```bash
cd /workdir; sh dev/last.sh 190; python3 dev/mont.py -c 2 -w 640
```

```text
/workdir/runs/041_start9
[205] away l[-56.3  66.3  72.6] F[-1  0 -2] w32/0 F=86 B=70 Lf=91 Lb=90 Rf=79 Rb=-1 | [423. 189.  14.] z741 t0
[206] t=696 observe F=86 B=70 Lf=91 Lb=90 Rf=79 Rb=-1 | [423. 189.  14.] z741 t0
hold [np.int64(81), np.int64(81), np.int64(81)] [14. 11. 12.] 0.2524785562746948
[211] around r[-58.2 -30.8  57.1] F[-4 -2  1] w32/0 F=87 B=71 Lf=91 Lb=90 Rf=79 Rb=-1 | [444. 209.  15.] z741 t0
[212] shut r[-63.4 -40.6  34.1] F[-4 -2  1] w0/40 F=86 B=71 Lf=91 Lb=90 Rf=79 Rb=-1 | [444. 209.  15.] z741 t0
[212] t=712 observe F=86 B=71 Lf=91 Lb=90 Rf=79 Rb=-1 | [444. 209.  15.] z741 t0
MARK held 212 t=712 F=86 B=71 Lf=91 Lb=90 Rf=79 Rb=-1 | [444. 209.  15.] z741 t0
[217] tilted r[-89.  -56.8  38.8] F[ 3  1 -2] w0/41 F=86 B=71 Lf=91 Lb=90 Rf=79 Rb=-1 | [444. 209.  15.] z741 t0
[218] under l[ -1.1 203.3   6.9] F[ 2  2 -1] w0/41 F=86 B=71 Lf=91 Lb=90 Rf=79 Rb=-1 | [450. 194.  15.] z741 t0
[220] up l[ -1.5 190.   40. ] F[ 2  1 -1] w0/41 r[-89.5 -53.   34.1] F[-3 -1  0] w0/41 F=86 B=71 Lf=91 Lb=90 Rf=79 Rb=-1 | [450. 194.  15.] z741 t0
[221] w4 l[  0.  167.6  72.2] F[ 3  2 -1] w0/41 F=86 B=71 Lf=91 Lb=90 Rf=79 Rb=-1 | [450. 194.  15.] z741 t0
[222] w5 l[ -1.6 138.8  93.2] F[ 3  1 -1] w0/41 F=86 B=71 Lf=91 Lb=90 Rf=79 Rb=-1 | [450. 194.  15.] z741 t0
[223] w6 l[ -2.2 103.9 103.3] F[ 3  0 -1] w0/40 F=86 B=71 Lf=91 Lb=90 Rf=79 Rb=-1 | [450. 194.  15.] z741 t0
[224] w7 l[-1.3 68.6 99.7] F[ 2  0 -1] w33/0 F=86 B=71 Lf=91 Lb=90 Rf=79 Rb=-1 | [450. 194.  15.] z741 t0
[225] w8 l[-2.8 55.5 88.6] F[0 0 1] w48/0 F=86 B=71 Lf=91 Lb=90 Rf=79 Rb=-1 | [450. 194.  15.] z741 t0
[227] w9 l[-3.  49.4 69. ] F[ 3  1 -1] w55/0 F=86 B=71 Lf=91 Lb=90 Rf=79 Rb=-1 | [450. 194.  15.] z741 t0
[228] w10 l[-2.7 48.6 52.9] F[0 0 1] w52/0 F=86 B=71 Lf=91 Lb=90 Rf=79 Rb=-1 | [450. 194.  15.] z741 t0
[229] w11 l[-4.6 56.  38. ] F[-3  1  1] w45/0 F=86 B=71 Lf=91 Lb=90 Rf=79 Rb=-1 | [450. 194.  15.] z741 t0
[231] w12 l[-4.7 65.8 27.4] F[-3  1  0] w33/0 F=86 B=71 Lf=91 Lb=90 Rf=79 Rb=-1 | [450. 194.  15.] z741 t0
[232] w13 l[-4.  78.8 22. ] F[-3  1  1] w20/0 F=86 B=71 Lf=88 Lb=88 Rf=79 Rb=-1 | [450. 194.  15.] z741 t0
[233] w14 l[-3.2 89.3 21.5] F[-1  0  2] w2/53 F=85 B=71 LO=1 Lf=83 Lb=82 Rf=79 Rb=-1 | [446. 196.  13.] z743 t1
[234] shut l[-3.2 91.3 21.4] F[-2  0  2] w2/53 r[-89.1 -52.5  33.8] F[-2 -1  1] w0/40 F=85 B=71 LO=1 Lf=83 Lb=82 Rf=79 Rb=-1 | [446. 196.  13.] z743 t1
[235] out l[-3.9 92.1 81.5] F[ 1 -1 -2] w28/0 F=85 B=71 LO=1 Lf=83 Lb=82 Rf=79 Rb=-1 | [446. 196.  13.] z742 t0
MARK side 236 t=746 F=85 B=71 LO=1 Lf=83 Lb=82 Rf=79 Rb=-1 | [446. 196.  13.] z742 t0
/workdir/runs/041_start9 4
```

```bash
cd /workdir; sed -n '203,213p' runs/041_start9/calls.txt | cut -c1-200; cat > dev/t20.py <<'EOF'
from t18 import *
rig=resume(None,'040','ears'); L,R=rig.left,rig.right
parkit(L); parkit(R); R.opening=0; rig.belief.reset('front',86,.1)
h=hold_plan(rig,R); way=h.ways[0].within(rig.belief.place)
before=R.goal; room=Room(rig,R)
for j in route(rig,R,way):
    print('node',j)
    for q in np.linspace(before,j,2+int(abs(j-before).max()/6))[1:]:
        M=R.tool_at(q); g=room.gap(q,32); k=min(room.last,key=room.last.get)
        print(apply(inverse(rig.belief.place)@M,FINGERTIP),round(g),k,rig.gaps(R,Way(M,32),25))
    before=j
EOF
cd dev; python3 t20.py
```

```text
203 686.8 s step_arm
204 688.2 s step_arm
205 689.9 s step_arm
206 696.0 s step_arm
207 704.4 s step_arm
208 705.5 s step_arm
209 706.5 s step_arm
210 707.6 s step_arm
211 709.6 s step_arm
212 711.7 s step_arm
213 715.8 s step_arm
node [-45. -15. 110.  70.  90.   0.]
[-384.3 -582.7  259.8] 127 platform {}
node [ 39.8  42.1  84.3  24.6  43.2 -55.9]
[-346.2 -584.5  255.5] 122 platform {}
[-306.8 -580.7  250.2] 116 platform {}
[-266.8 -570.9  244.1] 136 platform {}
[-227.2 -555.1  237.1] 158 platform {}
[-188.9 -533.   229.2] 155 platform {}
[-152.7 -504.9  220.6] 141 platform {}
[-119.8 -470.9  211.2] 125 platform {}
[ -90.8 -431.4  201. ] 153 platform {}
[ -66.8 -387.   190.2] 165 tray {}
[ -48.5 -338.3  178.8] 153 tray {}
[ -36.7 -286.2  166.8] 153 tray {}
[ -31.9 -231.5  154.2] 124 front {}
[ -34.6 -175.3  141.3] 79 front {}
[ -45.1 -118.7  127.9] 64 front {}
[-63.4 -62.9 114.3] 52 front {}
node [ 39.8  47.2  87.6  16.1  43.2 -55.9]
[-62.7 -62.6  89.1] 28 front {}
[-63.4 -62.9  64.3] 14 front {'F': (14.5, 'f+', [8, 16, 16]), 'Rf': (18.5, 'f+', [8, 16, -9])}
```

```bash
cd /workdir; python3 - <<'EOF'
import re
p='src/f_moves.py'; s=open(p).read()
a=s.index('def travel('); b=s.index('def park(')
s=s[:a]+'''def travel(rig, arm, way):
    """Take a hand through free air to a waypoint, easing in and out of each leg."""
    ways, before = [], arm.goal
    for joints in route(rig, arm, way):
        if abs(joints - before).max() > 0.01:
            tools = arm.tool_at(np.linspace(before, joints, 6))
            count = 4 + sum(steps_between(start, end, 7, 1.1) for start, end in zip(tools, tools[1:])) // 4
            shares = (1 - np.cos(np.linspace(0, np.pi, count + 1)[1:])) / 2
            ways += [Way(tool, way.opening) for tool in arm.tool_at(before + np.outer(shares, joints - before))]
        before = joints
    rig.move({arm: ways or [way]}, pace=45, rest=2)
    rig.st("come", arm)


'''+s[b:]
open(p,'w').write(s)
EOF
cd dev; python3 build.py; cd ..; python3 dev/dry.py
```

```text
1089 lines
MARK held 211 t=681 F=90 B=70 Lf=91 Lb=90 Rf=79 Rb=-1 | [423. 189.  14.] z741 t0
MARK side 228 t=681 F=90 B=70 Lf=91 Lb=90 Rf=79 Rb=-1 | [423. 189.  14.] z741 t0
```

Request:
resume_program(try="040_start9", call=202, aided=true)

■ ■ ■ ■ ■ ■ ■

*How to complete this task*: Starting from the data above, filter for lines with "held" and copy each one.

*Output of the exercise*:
MARK held 212 t=712 F=86 B=71 Lf=91 Lb=90 Rf=79 Rb=-1 | [444. 209.  15.] z741 t0
MARK held 211 t=681 F=90 B=70 Lf=91 Lb=90 Rf=79 Rb=-1 | [423. 189.  14.] z741 t0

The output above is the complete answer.